Mme B. 56 ans ayant consulté pour une lombalgie gauche à type de coliques néphrétiques. A l'examen clinique il existait une masse lombaire gauche volumineuse avec une hématurie microscopique à la bandelette urinaire et un examen cytobactériologique des urines stérile. L'abdomen sans préparation n'objectivait ni calcification, ni anomalie de l'aire rénale ou des voies urinaires alors qu'à l'échographie rénale était mis en évidence une volumineuse masse kystique rénale de 11,5 cm de plus grand axe, au dépend du pôle supérieur du rein gauche, anéchogène, avec de nombreuses cloisons non hypervascularisées au doppler (Figure 1).

Figure 1 : Echographie d'une lésion kystique de néphrome multiloculaire.

Devant le caractère atypique de cette lésion kystique rénale, la réalisation d'un uro-scanner confirmait l'existence d'une masse de 11,5 x 8,5cm polaire supérieure du rein gauche, à paroi calcifiée, de densité liquidienne, avec de nombreuses cloisons, sans rehaussement à l'injection, correspondant au stade III de la classification de Bosniak. Il n'existait pas de dilatation des cavités pyélocalicielles mais un bourgeon de 3cm de diamètre au niveau du bassinet, sans signes d'extension maligne exo-rénale (Figure 2). Enfin les cytologies urinaires étaient normales.

Figure 2 : Examen tomodensitométrique d'un néphrome kystique multiloculaire.

La patiente a été opérée par voie sous-costale et les suites de la néphrectomie élargie ont été simples avec un an de recul clinique.

Cas N 2

Mme R 51 ans, patiente obèse, hypertendue et diabétique de type 2 a consulté pour des lombalgies droite évoluant depuis 5 ans. L'examen clinique était normal. L'échographie rénale mettait en évidence une masse rénale droite polaire inférieure d'implantation large, anéchogène. L'uro-scanner objectivait une image kystique multiloculaire avec effet de masse sans signe d'extension maligne exo-rénale.
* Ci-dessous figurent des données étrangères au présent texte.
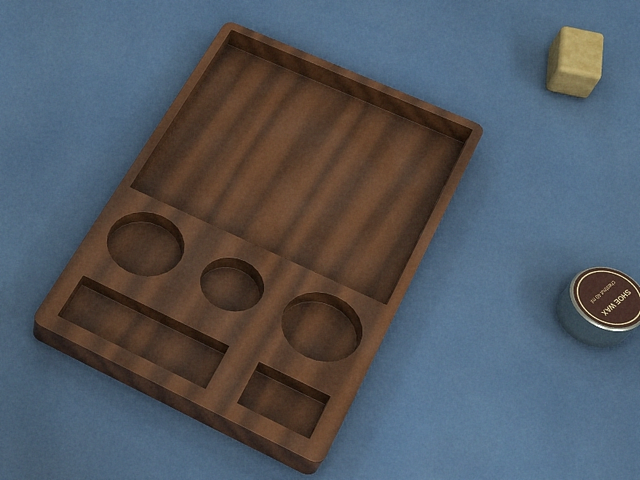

Une néphrectomie élargie droite par voie sous-costale a également été réalisée, associée à une cholécystectomie pour des coliques hépatiques récidivantes sur vésicule lithiasique. Après plus de 10 ans de suivi clinique Mme R ne présente aucune symptomatologie et sa fonction rénale est strictement normale.

Discussion

Le néphrome kystique est une entité histologique rare avec moins de 250 cas décrits dans la littérature, et seulement quelques cas depuis 10 ans de tumeurs aussi volumineuses avec une extension au bassinet et au rétro-péritoine [3, 7, 11, 15, 20]. Il s'agit d'une pathologie bénigne, non héréditaire, dont la première description clinique revient à Edmunds en 1892 et la première publication par Powell date de 1951 [17]. Les tumeurs kystiques du rein représentent 10% des tumeurs rénales et peuvent être classées en six types de lésions: les cancers kystiques multiloculaires intrinsèques 33%, les cancers nécrosés pseudokystiques 31%, les cancers kystiques uniloculaires intrinsèques 6%, les cancers développés sur la paroi d'un kyste 6% et le néphrome kystique multiloculaire (21% des lésions kystiques rénales et 2% des cancers rénaux) dégénérant parfois (3%) [13].

Il semble exister une distribution bi-modale dans la population : d'une part chez les enfants de moins de 10 ans, principalement des jeunes garçons de moins de 4 ans, d'autre part chez les adultes de 50-60 ans, principalement des femmes avec un ratio de 3,5 [15, 19, 20]. Les enfants représentent 90% des cas de néphroblastomes-néphromes kystiques. Son étiologie n'est pas encore connue, mais le diagnostic repose sur 8 critères anatomo-radiologiques proposé par Powell et Boggs [2]. Sur le plan radiologique : une lésion kystique solitaire multiloculaire et sur le plan anatomopathologique : des lésions kystiques sans communication ni rapport au bassinet présentant un revêtement épithélial cubique ou endothéliforme. Il est classique de noter l'absence de tissu néphrogénique dans les septae avec un parenchyme rénal exclusivement sain sur le reste de la pièce opératoire (excepté chez l'enfant où l'on parle alors de néphroblastome kystique) [17].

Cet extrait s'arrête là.